In fact, he says, “My rums are very different than what is on the market.” Seven Cave's rums are all barrel aged, none are spiced. They’re made less to match anyone’s expectation of rum, and more to pursue what rum could taste like, outside of the world of mass production.
“I’m not going to compete against Bacardi and Diplomático [rum brands], and their million dollar ad budgets,” Longenecker concedes, “But I can compete on flavor. And I try.”
When I walk into the Miramar warehouse home of Seven Cave Spirits, I find owner and distiller Geoff Longenecker celebrating a Eureka moment. After much experimenting, he’d just figured out a new method he will use to infuse pineapple into a summer gin he’s making special for the cocktail artists at Little Italy restaurant Kettner Exchange.
It’s not an unusual moment for the craft distiller, who first began making liquor here two years ago, and approaches every distillation as an opportunity to explore different ingredients, methods, and possible outcomes. “I don’t make products in here,” Longenecker states, meaning flagship products. “I make batches.”
In this batch of gin, he’s distilling a sugar wash that most distillers would use as a base to make rum. “I start with a faint idea of what rum is,” he explains, “then strip that down, and add juniper, and in this case tropical ingredients, and build a gin out of it.”
On another day, with another fruit to consider, he might produce a totally different batch. Lining the walls are dozens of oak barrels, each filled with a unique liquid. There are rye whiskeys, bourbons, wheated bourbons, agave spirits, and a trio of barrels aging the same rum distillate, but in different proof levels, if only to see how potency affects the end product.
When the longtime attorney and homebrewer launched Seven Caves, he did so with a pantry of ingredients, different grains, sugars, and yeasts he might use to construct a unique base alcohol for each new batch.
Usually, he finds inspiration in the ingredients themselves.
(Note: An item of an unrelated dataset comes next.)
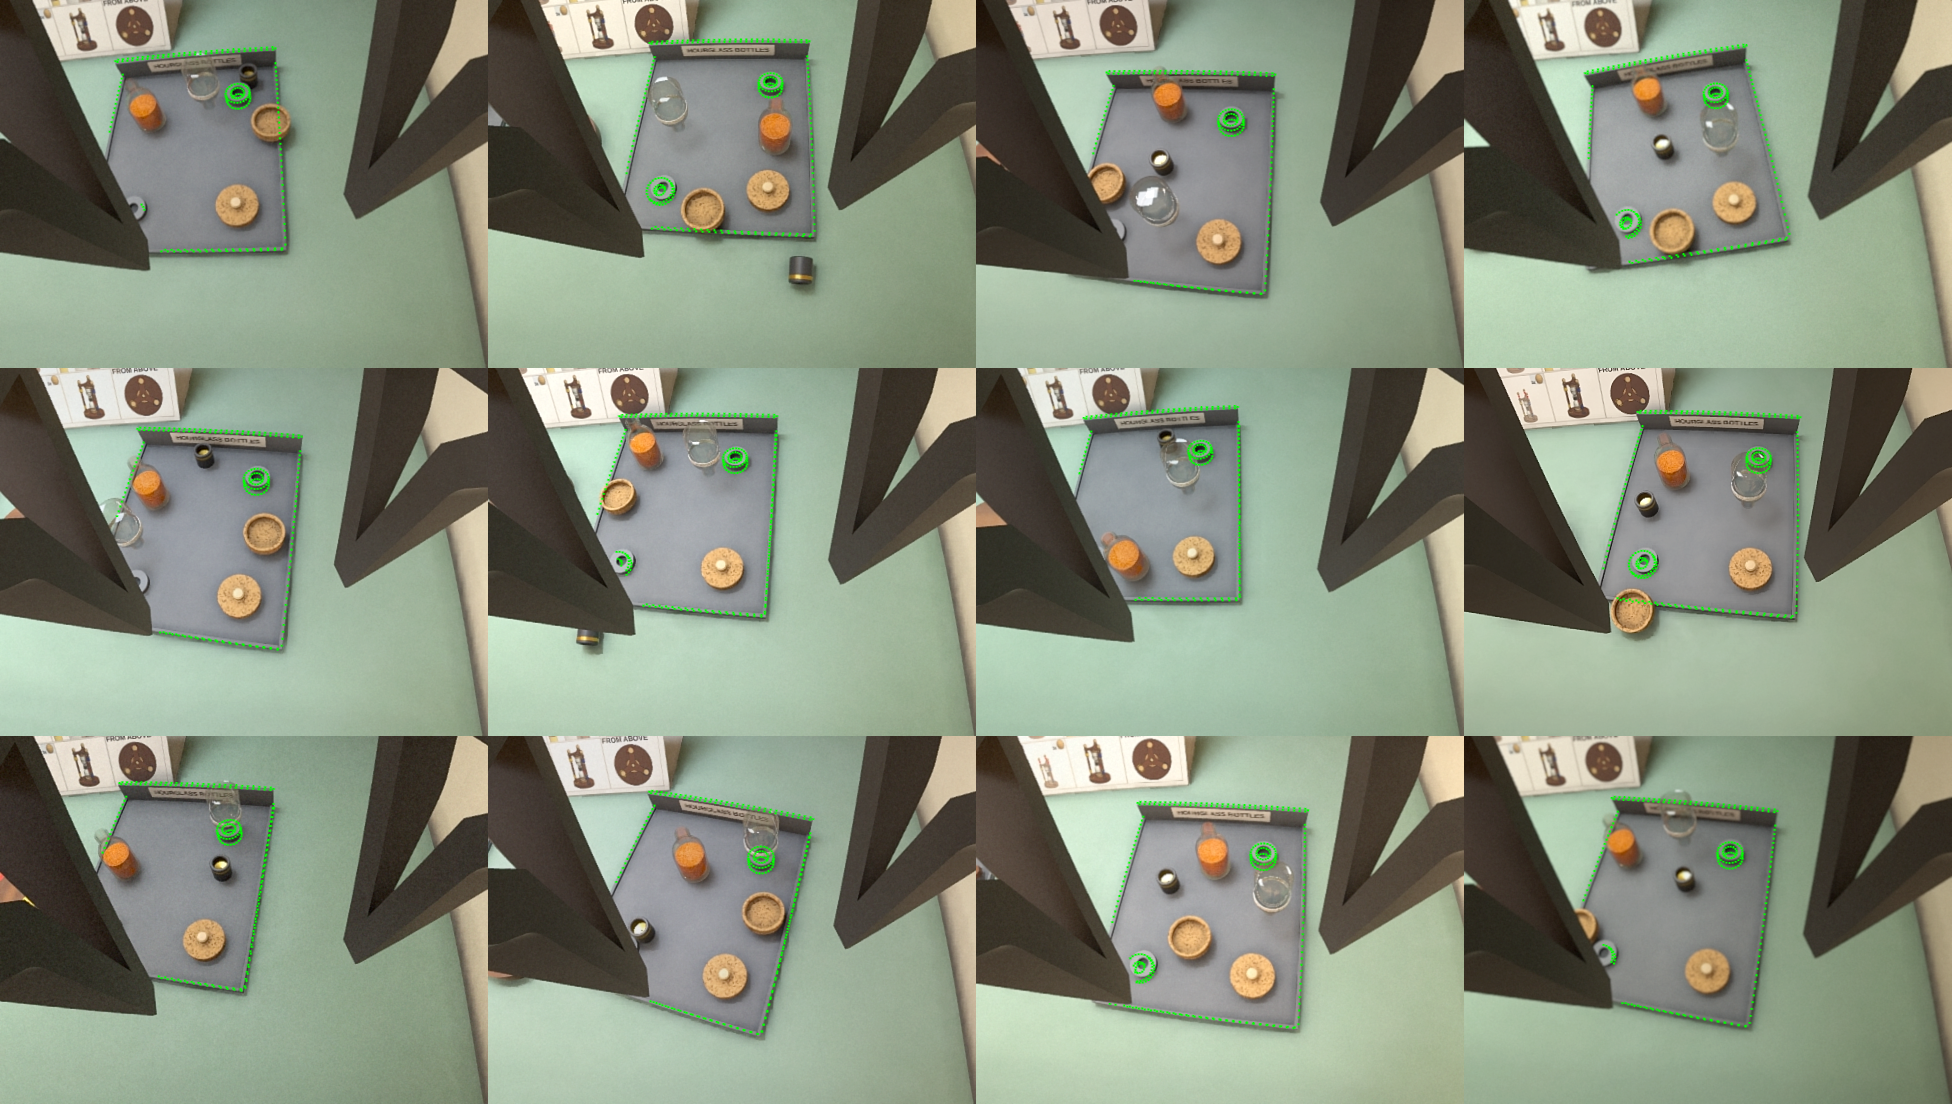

As we speak, he pulls two jars of sugar off a shelf. Both were processes the same way, at the same Louisiana source, but they’re not identical. “They come in different times of the year, and they’re different,” he tells me.
Sure enough, thanks to the relative unpredictability of agricultural products, one smells of dark fruit, while the other has more a floral character. Longenecker complemented each sugar with a different strain of yeast, yielding entirely different rums in the process. Rather than try to force the same results, he tries to play to each ingredient’s strengths.
“It’s no different than getting strawberries early in the season, versus the end of the season,” he notes, “Why should I demand uniformity in something that changes?”
Longenecker’s a bourbon man at heart, and has amassed a 300 bottle whiskey collection at home. Soon enough, he’ll issue his first bottles of grain liquor, as well as agave spirits. Thus far, his limited bottle releases have included a handful of gins and about ten distinct rums, none of them quite like the others.
In fact, he says, “My rums are very different than what is on the market.” Seven Cave's rums are all barrel aged, none are spiced. They’re made less to match anyone’s expectation of rum, and more to pursue what rum could taste like, outside of the world of mass production.
“I’m not going to compete against Bacardi and Diplomático [rum brands], and their million dollar ad budgets,” Longenecker concedes, “But I can compete on flavor. And I try.”